I won’t lie to myself, I owe myself that much.

 

Some things will never change, my insufferable yet beautiful passion one of them.

The goosebumps run down my arms and I shiver with the thought of you.

But you are not mine to hold, not mine to lose anymore.

It’s only now that I realize, your joy was my bliss only when your world was mine.

Crumpling, no longer resolute, never resolute with you, without you.

To look inward and face the truth, it’s not really love for you, is it?

How can I love you, if it’s just for the high it gives me?

That must be the truth they see in me, the soul behind the shell;

The me I didn’t know was there.

 

This love isn’t killing me…the struggle inside is.

Can’t let you go, not strong enough; can’t win your heart, not good enough.

They were all right, I am alone…I cut myself off, even as I reached out.

It didn’t have to be this way, but I brought it about.

I won’t lie to myself…I’ve made a grand mess of things.

Tell me I’m immature, that I’m delusional, that I’m dramatic…

That the storm will pass, that it will be nothing years from now.

I know you’re right. We’re specks of dust in a stream of time.

But it means everything to me. What you gave me, was happiness.

 

 

Thanks for reading, and have a great day

Sleep

It’s 12:30

Labs, projects, homework oh my

I need to write a paper, I shouldn’t have waited on

Still feel sore from track practice, and I feel like I could die

Be up all night long, till the dusk gives way to dawn

This suffering self-inflicted, why?

Procrastination

What even, all these years still here?

Took it out, cast it aside, forbade it to ever return

But it came back like like a hidden danger invisible but near

Dreams and hopes to work for, move towards, yearn

No more pain to feel, not even fear

Just fatigue

 

Sleep.

 

 

This is the kind of stuff my mind creates at 1 in the morning. Forgive me, I’ve been busy and it’s been difficult to create novel, and heartfelt work. This one is a pattern, rhyming but also shape?
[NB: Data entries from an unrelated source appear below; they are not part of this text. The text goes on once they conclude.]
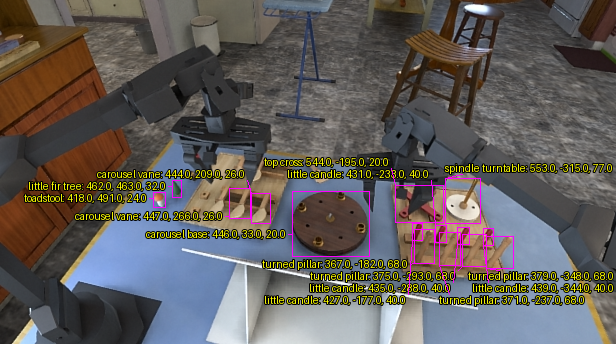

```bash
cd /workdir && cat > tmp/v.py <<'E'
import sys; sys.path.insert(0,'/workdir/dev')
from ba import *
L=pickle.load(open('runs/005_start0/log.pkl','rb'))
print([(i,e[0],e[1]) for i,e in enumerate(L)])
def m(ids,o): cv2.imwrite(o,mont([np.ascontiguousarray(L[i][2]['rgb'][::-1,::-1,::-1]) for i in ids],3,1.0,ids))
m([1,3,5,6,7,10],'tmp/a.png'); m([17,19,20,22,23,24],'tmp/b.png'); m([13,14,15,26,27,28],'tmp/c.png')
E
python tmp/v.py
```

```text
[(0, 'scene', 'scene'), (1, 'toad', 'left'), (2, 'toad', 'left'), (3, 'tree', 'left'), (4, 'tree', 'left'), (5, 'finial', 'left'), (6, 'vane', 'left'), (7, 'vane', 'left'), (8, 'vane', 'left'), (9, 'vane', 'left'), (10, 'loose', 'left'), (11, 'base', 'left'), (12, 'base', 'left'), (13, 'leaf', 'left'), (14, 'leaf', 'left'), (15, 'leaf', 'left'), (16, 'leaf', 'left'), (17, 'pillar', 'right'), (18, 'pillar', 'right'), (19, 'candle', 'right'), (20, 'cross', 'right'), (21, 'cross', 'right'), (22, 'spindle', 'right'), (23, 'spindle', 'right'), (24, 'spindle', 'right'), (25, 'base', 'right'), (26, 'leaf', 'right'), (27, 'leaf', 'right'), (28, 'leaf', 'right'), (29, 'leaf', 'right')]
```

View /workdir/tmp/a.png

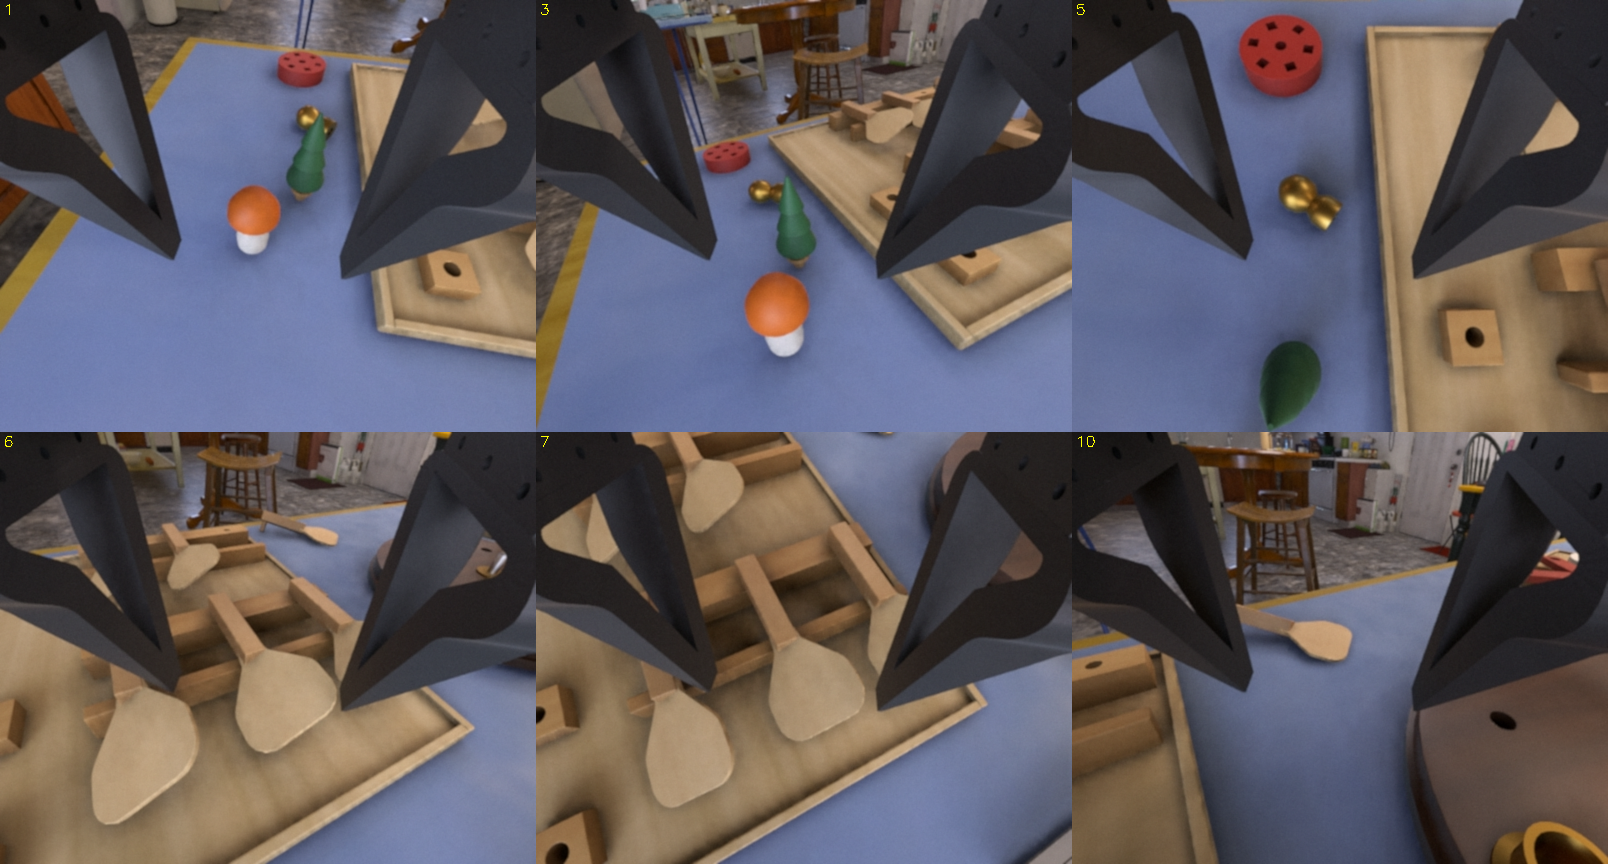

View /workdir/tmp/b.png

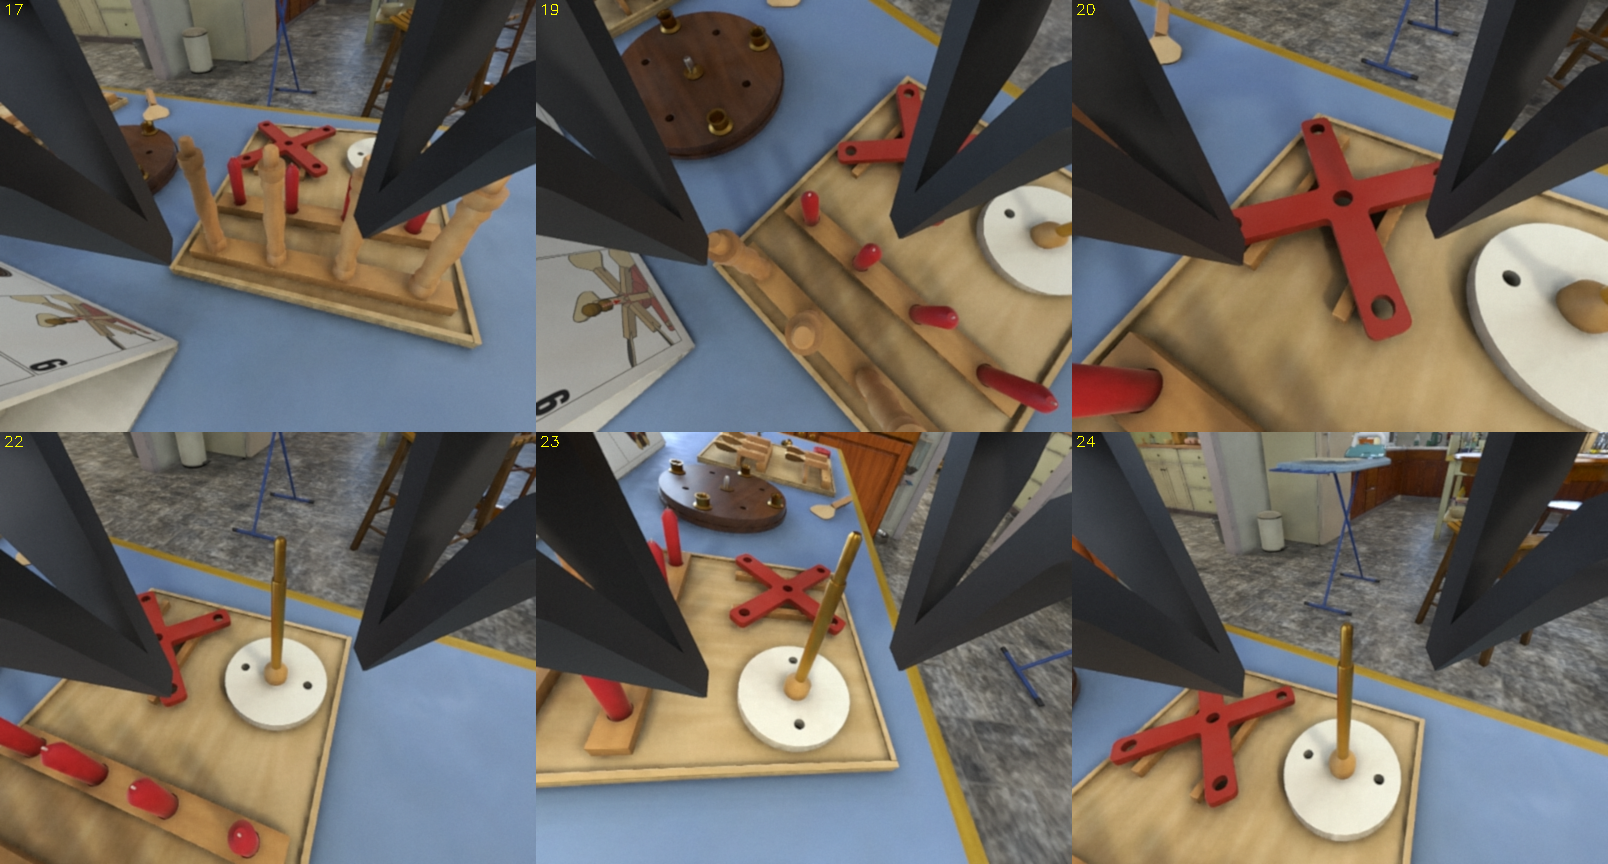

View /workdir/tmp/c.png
It’s a little rough, but it conveys my point.

 

Thx for reading, have a great day

Silence

“What do you want?”, I ask

A blank stare meets my gaze

Looking into those eyes, I see a glimmer of hope and curiosity

The crinkle of a smile reaches his lips

Then it’s gone

 

“Who are you?”, I ask

A flash of worry streaks across

Looking into his eyes, I see worry, fear even

A shiver passes through

Then stillness

 

“What are your dreams?”

A feeling of confidence sweeps over

Looking into those eyes, I feel worry, loss

Drive but no direction

Then nothing

 

“Why?”

A fissure in my conscience

Looking in the mirror, I feel broken

I don’t know

Then deafening silence

 

 

Thanks for reading, and have a great day.